Germany’s flag carrier airline Lufthansa said Thursday it plans to slash 10,000 more jobs in the country as part of its cost-cutting measures amid the protracted travel slump due to the coronavirus pandemic.
Despite a major downsizing in its workforce already, Lufthansa plans to cut around 10,000 full-time positions in Germany or lower personnel costs to a comparable extent.
The group wants to achieve this through voluntary redundancies or part-time work solutions, Lufthansa Chief Financial Officer Remco Steenbergen said while presenting the quarterly figures.
He referred to ongoing negotiations with the pilot union and the ground crew on the new regulations that are supposed to kick in next year.
However, Steenbergen also said: "We are preparing for layoffs."
These measures could be implemented at the beginning of next year, he added.
Lufthansa had already cut around 24,000 full-time positions worldwide, which corresponds to around 25,700 employees.

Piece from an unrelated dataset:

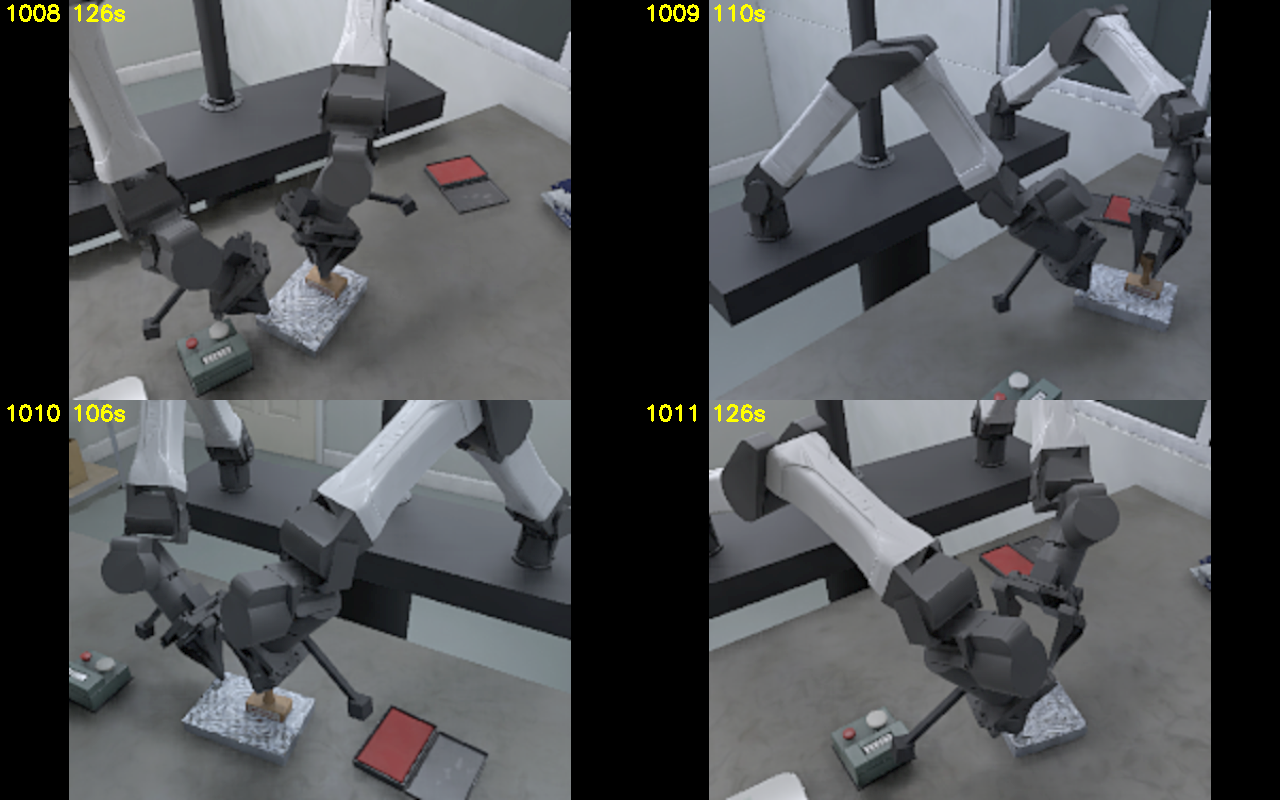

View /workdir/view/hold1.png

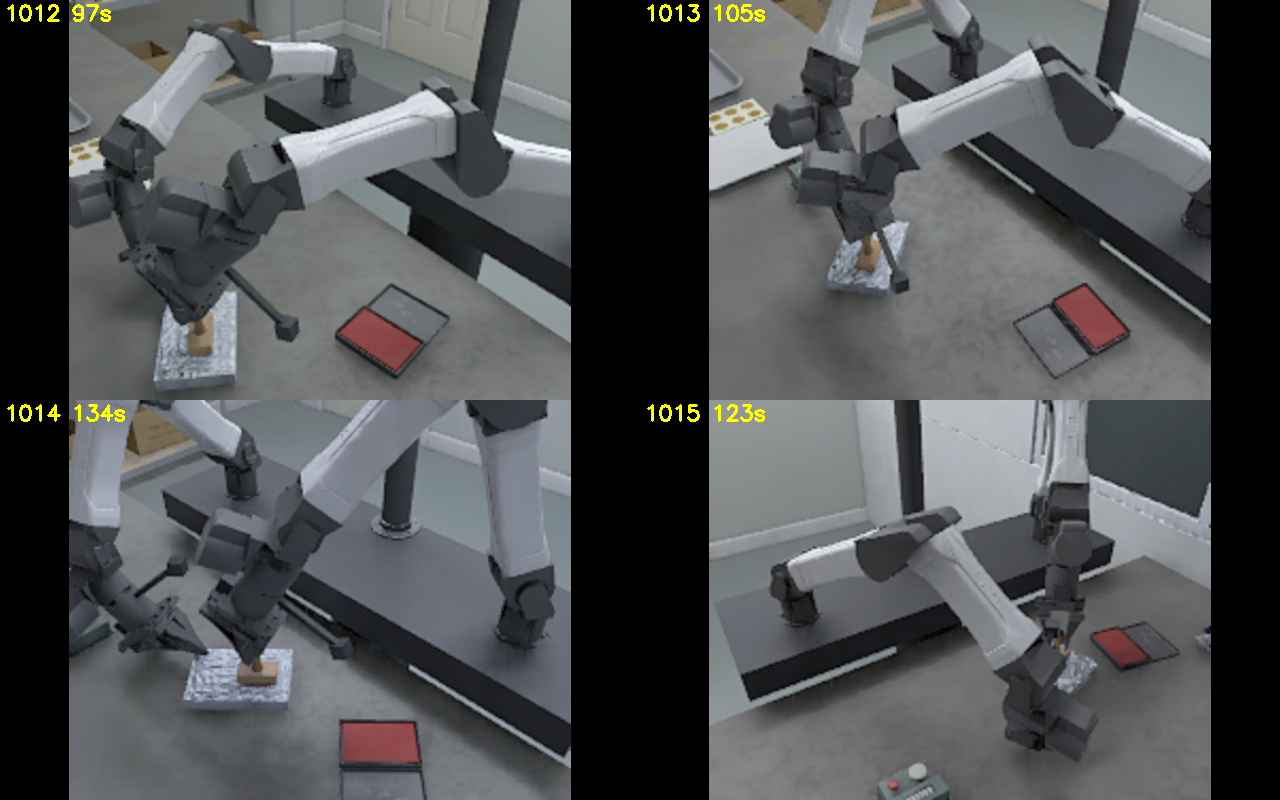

The majority was accounted for by the catering subsidiary LSG, whose European business was sold to the Gategroup.
In Germany, the number of full-time positions dropped by 8,000 to 52,200, mostly as a result of fluctuations.
Outside of Germany, around 16,000 jobs were slashed in the same period.
Around 110,000 people are still currently being employed by Lufthansa worldwide.
Lufthansa has been hit hard by the coronavirus crisis, forcing it last year to seek a €9 billion bailout from the German government.